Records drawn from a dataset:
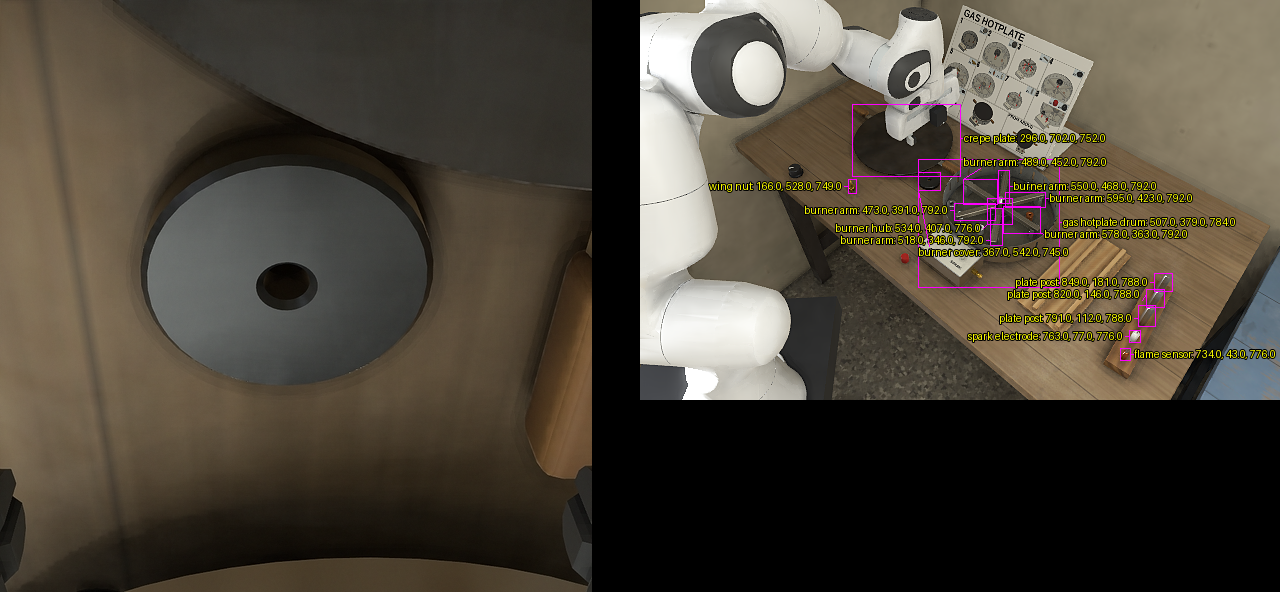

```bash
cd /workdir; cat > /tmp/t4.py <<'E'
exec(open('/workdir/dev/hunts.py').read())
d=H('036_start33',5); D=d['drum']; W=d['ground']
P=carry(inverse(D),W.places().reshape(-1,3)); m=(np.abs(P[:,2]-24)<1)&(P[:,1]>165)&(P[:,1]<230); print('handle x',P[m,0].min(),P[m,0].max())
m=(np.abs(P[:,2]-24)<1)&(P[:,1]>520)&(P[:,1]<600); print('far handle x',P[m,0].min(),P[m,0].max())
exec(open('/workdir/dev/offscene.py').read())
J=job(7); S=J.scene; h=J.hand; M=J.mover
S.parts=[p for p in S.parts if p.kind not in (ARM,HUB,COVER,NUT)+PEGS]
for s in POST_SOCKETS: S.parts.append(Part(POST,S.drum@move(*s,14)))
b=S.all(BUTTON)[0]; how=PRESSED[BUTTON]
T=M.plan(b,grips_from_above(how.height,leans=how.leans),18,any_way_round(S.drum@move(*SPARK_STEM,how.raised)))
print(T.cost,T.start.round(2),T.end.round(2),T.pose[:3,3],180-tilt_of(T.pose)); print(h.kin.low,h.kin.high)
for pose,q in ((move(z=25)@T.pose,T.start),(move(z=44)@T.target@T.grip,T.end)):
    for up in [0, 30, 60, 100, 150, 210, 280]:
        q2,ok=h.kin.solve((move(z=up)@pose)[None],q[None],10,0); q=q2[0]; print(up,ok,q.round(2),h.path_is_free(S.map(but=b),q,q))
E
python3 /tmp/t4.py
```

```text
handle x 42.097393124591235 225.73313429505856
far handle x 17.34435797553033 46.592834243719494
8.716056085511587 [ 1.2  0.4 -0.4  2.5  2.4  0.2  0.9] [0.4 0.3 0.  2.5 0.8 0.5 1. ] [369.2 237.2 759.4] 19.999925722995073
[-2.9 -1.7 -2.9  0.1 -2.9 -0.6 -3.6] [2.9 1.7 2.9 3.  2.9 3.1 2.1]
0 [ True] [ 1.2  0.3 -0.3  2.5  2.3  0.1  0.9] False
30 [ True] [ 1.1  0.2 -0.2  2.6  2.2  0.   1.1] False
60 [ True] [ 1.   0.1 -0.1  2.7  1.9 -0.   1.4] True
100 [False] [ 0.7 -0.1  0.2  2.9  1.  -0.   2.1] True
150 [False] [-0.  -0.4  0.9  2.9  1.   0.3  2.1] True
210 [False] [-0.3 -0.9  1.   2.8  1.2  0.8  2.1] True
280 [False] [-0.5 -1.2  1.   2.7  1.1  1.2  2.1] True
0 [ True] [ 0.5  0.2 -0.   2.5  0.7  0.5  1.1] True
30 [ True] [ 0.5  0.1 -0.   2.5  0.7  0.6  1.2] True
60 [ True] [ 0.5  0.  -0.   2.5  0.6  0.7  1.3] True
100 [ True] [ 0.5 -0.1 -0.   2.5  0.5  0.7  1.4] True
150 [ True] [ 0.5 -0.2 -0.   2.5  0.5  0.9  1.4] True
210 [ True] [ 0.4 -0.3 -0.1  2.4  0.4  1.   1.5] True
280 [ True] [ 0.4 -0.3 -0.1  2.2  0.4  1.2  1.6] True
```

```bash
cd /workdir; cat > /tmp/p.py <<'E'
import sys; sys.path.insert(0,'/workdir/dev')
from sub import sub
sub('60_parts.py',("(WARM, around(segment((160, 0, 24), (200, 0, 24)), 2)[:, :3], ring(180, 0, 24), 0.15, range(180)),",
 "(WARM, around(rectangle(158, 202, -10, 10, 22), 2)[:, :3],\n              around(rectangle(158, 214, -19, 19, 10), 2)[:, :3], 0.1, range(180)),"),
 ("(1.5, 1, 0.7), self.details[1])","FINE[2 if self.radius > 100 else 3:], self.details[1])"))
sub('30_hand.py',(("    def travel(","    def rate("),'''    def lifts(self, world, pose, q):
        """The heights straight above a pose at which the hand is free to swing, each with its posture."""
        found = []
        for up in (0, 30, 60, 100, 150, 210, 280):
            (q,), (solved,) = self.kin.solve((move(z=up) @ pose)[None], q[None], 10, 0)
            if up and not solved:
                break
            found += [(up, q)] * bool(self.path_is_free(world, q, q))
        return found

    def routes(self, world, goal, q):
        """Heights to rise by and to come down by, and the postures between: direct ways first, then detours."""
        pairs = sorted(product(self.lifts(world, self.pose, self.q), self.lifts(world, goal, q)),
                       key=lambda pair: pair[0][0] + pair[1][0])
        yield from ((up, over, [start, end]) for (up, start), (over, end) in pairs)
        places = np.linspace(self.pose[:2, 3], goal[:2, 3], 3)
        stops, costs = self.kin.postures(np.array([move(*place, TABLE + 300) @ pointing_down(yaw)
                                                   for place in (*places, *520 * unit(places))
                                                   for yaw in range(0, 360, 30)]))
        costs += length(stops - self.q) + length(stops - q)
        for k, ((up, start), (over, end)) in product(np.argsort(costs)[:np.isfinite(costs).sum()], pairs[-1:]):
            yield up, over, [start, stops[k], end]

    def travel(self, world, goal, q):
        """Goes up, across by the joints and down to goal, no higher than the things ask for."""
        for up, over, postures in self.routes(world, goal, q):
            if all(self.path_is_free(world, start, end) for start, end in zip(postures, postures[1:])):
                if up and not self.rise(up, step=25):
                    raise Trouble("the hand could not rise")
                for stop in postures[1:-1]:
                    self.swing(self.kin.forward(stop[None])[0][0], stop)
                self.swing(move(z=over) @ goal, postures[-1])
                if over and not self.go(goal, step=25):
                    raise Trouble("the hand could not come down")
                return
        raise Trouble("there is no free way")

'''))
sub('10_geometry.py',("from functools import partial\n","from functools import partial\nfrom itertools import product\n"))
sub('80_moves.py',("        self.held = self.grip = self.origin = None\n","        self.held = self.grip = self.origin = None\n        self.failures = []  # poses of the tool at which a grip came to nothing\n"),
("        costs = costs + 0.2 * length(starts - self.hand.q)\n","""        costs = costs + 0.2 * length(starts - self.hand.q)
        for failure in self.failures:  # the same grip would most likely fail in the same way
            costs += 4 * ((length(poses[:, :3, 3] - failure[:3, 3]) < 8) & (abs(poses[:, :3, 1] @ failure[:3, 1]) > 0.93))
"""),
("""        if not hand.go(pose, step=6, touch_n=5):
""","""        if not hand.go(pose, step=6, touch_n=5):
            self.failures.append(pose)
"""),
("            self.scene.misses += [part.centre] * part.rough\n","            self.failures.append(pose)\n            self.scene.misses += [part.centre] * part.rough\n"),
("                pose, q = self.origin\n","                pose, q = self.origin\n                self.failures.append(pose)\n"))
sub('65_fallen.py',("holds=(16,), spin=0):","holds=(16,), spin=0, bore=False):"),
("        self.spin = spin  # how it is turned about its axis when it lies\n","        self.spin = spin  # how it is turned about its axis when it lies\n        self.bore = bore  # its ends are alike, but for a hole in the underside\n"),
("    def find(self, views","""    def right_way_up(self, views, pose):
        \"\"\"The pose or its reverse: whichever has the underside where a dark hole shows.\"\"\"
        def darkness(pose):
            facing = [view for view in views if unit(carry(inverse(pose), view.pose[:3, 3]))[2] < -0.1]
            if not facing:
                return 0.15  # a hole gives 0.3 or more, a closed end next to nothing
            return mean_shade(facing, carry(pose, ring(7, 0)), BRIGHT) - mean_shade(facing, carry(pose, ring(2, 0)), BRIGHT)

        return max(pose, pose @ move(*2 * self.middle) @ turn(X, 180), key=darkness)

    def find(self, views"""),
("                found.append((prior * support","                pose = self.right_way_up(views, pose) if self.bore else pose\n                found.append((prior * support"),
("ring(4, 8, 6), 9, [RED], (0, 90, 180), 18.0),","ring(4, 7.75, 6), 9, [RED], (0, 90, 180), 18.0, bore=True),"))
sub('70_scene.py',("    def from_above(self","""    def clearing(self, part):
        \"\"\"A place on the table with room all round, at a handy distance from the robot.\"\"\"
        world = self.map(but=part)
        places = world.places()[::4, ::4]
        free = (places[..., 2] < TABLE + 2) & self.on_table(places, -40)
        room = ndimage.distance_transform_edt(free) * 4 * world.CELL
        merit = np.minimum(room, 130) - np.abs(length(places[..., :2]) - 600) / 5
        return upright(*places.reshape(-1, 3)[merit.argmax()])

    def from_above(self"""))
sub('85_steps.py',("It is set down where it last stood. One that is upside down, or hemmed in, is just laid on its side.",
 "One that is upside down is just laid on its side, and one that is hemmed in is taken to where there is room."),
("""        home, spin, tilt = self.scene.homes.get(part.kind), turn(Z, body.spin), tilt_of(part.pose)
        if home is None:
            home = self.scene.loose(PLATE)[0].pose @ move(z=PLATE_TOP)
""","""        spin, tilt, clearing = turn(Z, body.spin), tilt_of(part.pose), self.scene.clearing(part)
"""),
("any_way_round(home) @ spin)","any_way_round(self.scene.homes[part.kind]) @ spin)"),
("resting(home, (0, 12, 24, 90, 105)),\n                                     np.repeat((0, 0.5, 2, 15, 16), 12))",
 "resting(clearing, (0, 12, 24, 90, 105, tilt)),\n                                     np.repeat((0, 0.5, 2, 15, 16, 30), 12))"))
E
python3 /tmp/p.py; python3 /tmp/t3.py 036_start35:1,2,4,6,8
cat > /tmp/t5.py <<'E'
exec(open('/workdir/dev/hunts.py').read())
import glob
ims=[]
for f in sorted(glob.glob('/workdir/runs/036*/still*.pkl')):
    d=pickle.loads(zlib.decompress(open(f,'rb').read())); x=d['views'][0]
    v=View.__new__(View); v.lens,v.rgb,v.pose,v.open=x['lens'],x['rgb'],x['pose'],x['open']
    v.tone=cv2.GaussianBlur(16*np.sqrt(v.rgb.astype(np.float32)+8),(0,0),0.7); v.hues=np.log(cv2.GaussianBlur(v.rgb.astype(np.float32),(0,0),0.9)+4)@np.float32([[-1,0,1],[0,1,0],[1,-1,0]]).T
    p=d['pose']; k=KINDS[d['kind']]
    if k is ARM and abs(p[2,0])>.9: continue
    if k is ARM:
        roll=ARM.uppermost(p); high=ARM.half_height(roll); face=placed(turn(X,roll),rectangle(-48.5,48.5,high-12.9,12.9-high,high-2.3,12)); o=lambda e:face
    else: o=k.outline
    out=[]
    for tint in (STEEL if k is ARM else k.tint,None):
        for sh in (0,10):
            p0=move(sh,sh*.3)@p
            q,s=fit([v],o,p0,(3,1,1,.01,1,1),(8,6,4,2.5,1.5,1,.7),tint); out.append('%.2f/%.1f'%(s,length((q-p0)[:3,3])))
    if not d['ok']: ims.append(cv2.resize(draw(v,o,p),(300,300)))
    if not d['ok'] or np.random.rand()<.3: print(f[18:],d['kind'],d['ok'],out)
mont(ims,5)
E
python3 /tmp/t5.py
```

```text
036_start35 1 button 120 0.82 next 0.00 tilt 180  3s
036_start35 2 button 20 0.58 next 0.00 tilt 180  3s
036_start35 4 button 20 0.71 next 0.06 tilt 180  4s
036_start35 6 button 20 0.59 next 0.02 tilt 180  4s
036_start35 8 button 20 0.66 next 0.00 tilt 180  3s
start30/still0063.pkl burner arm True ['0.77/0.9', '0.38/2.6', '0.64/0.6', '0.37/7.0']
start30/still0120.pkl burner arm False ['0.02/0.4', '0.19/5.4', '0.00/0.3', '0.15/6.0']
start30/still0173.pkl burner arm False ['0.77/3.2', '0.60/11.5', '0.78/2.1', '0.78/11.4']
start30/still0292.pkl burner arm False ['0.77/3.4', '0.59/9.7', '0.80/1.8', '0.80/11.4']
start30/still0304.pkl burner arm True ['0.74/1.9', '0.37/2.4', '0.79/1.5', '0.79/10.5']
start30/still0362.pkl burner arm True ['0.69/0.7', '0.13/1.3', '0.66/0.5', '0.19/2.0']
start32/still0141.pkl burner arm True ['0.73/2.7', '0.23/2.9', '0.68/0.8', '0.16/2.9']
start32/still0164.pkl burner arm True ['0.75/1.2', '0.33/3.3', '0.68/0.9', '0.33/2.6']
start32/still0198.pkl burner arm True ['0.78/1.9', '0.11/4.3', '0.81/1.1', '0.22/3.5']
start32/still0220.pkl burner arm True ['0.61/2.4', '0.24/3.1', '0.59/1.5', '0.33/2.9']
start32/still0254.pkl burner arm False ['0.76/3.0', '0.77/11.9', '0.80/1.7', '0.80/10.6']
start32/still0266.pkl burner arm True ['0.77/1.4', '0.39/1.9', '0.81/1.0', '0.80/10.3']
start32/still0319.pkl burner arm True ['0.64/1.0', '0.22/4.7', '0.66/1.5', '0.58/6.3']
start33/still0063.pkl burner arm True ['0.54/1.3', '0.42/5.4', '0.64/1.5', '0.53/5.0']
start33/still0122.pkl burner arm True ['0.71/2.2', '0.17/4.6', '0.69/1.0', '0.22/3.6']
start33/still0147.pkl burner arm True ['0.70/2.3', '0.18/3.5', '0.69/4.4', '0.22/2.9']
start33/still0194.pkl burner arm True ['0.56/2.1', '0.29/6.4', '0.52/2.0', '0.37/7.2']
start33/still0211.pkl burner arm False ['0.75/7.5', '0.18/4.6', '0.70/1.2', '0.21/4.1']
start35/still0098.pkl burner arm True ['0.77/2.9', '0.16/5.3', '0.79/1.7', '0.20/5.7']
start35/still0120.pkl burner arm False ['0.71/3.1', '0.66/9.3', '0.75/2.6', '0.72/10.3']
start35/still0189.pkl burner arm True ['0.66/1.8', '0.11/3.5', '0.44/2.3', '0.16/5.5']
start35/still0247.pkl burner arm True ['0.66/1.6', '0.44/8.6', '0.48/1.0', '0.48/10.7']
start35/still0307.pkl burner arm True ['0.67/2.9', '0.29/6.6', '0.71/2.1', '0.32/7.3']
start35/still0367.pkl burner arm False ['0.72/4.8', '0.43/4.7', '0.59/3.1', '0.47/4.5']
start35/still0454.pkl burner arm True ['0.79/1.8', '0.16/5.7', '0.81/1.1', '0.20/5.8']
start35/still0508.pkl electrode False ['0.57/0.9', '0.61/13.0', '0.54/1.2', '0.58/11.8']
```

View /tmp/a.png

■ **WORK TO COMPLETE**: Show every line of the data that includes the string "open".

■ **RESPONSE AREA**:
exec(open('/workdir/dev/hunts.py').read())
exec(open('/workdir/dev/offscene.py').read())
exec(open('/workdir/dev/hunts.py').read())
    d=pickle.loads(zlib.decompress(open(f,'rb').read())); x=d['views'][0]
    v=View.__new__(View); v.lens,v.rgb,v.pose,v.open=x['lens'],x['rgb'],x['pose'],x['open']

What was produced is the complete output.